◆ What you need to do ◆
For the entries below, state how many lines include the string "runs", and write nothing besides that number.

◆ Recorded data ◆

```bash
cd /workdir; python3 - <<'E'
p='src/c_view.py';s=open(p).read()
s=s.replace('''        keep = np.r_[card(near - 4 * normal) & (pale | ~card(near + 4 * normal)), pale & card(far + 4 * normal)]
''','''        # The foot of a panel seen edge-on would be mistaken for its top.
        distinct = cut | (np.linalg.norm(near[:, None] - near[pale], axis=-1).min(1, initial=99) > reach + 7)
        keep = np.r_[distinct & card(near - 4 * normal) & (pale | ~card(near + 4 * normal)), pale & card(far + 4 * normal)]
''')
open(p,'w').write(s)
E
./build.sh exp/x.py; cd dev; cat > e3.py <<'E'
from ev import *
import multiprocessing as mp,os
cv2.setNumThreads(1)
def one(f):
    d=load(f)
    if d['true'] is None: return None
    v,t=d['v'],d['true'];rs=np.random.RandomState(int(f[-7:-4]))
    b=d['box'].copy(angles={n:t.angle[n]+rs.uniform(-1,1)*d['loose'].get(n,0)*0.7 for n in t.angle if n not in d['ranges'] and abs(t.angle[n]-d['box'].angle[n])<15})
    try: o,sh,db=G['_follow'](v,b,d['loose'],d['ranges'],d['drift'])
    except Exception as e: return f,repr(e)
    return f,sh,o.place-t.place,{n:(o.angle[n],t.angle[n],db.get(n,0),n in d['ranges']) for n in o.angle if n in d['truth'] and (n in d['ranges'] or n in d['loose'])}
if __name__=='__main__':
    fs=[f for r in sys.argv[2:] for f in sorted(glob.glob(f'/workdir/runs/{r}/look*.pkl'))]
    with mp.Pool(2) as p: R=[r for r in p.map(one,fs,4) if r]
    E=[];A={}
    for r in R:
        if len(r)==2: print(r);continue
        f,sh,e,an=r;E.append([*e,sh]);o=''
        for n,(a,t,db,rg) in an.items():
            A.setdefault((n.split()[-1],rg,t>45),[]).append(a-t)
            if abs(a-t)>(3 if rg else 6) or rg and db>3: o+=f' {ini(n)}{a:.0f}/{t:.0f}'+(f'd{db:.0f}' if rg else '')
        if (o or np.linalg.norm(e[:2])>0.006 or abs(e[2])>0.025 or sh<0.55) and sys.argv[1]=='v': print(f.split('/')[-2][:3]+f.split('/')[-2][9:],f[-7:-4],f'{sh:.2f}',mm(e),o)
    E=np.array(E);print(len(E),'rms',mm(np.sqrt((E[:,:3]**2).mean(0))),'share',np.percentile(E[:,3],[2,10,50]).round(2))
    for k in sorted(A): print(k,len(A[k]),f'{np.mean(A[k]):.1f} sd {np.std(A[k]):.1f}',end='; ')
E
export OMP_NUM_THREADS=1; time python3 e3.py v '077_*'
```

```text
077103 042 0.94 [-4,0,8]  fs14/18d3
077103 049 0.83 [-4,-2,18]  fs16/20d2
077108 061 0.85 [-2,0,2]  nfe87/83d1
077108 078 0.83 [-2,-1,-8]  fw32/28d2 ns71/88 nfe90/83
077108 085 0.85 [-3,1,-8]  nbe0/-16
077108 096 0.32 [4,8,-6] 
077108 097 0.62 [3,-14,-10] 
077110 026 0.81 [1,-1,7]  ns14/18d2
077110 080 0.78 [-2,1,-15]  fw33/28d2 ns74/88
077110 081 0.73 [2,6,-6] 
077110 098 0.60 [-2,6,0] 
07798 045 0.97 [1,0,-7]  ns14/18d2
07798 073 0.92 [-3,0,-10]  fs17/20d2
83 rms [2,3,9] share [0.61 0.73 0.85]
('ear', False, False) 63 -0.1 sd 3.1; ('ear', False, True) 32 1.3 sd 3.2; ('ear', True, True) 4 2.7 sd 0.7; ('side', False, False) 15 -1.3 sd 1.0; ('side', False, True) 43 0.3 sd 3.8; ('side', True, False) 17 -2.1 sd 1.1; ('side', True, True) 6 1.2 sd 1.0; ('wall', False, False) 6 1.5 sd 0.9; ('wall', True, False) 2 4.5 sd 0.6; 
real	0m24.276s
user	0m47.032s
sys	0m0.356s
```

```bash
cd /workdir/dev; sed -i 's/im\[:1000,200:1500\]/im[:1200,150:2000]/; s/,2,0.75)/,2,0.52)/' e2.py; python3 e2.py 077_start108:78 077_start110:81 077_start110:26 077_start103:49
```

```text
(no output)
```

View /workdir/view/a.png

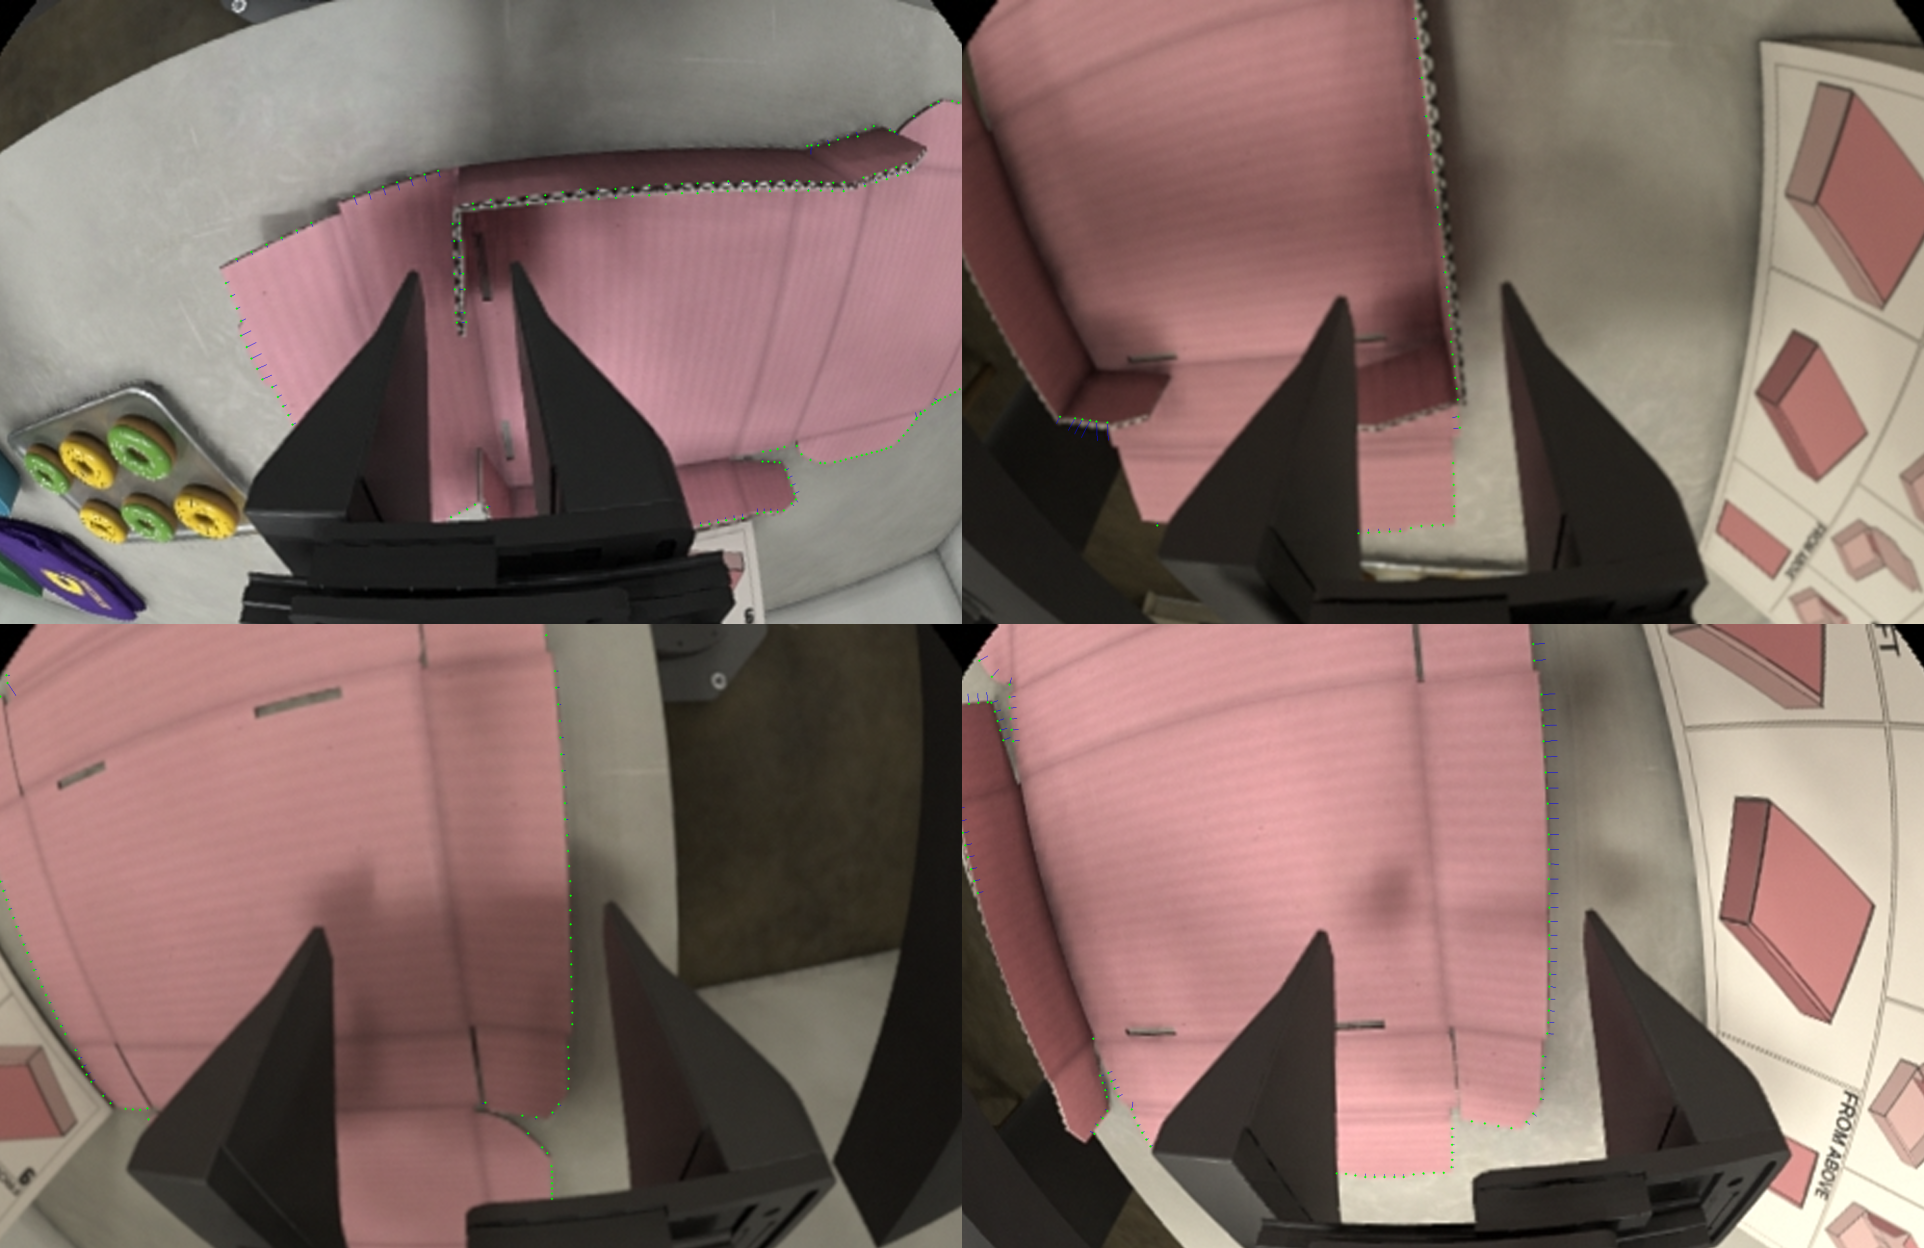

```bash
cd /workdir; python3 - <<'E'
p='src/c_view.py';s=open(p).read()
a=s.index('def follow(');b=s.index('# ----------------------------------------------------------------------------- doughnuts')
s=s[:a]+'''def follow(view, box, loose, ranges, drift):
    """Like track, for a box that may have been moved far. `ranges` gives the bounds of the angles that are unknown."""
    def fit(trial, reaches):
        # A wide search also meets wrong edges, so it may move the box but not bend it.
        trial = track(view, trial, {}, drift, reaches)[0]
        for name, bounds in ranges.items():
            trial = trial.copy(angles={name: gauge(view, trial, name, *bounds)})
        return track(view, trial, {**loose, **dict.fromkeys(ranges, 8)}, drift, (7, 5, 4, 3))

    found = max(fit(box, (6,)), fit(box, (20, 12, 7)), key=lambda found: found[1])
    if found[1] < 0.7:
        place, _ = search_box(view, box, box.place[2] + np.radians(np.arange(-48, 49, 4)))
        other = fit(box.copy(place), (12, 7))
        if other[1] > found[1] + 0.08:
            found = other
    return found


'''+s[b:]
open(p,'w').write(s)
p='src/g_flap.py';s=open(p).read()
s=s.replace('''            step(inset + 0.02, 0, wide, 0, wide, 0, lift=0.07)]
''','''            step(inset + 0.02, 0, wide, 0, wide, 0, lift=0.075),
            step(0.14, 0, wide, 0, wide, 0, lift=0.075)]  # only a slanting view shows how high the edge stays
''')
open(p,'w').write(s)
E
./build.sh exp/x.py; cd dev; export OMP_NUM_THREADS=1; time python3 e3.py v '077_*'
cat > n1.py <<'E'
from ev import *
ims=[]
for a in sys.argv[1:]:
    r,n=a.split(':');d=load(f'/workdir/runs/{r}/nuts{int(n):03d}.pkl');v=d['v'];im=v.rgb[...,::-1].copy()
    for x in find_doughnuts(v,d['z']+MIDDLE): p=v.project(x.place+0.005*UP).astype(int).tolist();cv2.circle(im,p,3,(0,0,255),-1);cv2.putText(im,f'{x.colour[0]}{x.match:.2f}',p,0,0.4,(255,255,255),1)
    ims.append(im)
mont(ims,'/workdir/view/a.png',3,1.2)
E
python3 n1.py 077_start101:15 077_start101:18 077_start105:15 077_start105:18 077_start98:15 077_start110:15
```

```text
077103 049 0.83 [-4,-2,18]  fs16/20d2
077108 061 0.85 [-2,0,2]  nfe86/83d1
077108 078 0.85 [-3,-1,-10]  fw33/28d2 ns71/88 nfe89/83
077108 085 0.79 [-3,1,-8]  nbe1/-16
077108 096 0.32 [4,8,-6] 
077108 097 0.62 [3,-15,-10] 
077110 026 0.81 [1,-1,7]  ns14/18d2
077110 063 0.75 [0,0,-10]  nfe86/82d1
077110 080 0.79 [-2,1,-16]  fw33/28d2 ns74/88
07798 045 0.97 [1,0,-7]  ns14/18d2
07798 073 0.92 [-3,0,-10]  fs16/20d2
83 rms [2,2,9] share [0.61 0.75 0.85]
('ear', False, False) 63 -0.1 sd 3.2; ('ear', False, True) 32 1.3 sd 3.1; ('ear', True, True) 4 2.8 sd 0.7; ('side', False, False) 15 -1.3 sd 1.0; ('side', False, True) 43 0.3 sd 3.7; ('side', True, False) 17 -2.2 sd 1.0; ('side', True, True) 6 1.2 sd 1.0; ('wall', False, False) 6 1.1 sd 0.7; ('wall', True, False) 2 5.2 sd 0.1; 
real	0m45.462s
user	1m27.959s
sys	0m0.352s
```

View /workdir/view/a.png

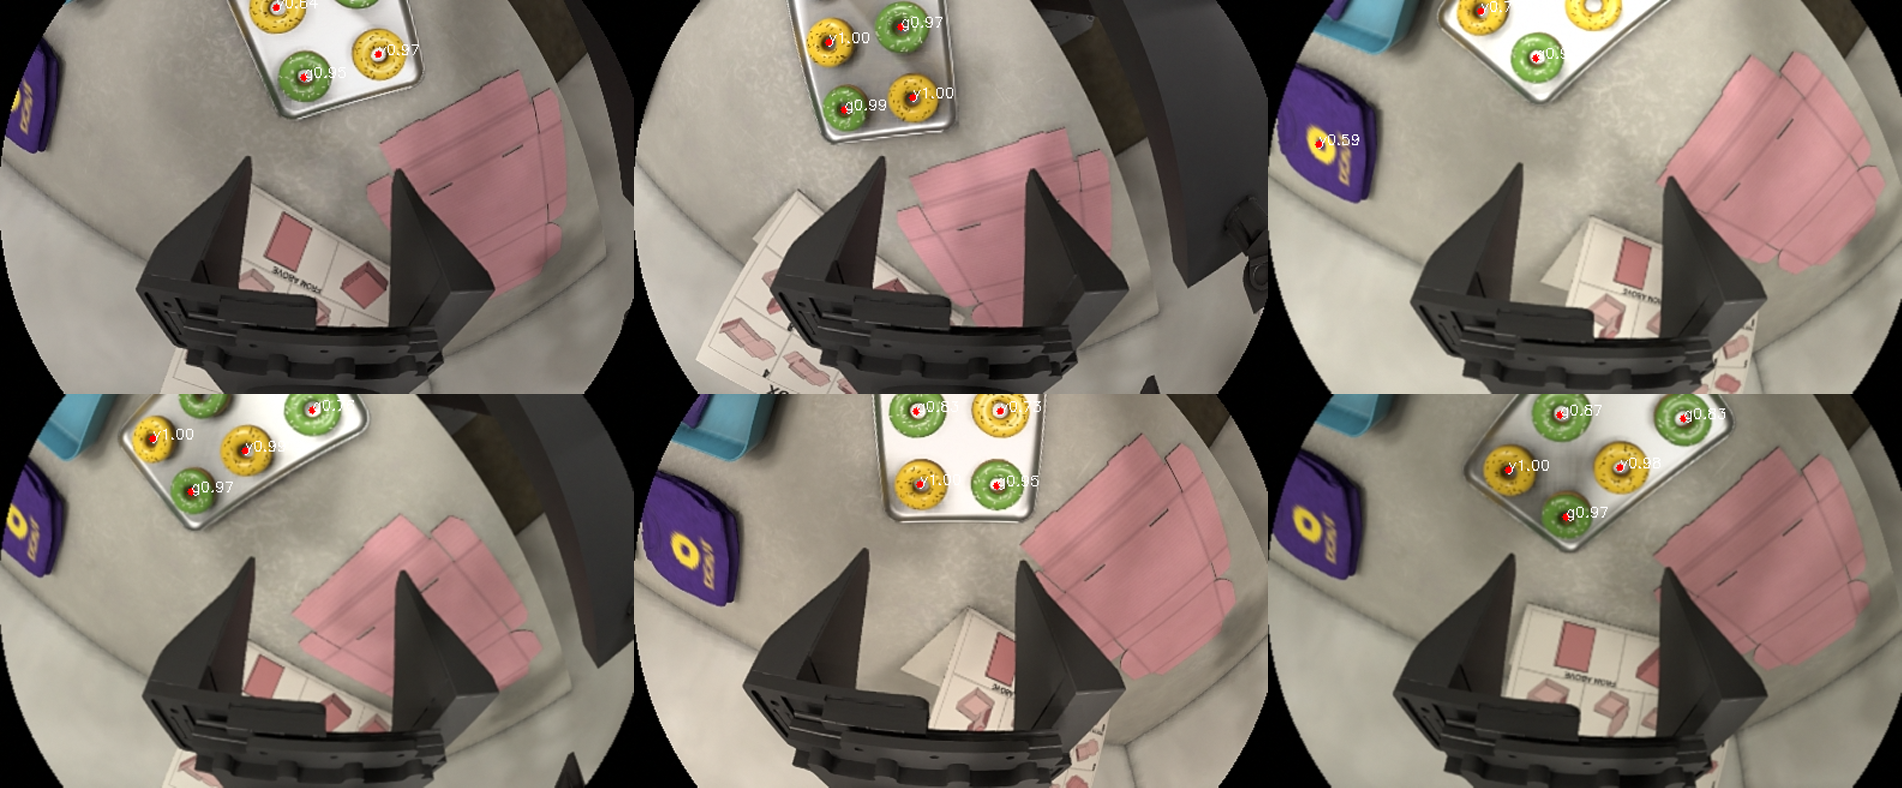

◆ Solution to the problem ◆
2